Read our latest Budding Brunels Professional Interview - Stone Consultant

Robert is a Consultant - Read his story:

Robert Merry is a self-employed consultant with a specialism more interesting then it may sound at first – stone!  In the following interview, he tells us exactly what he does and how he ended up working in such a niche part of the construction industry.

Tell us about yourself:

Who are you, what’s your job, and what company do you work for?

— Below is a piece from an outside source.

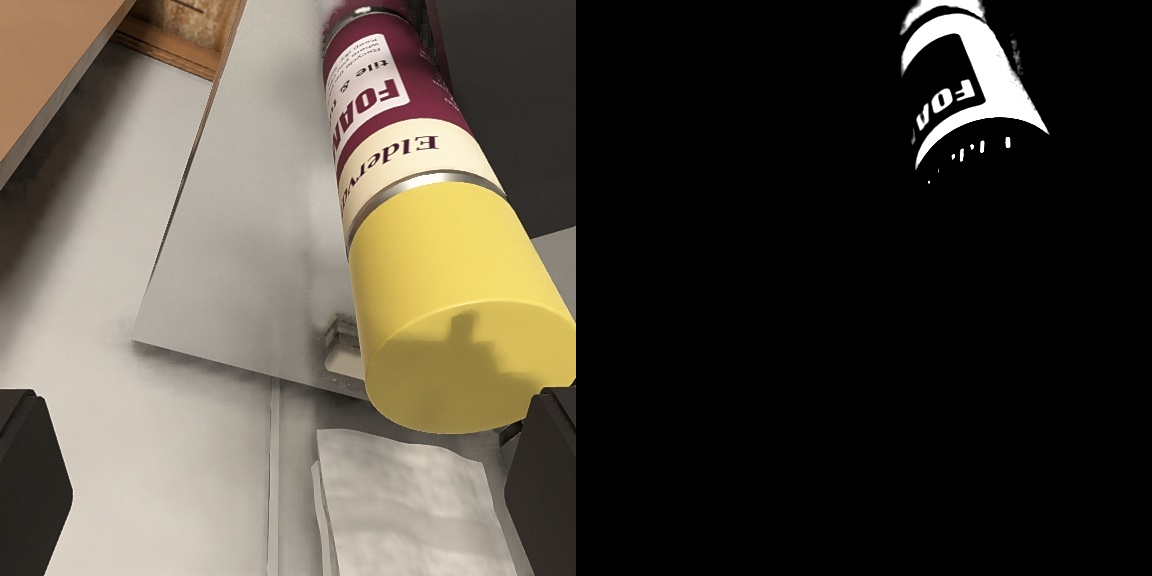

I run a small company called The Stone Consultants. Our work includes; project management of sub-contract stone projects – mainly interiors in high end houses in Central London, acting as an expert witness for stone work, advice and guidance on construction contracts, and quality management. I also do a small amount of lecturing on estimating for the Stone Federation.

Tell us about your position:

What do you do on a day-to-day basis?

My role varies.  I mainly survey problem stone contracts and undertake project management which includes site visits, valuations, programming and attending site meetings. I am also involved in report writing and research.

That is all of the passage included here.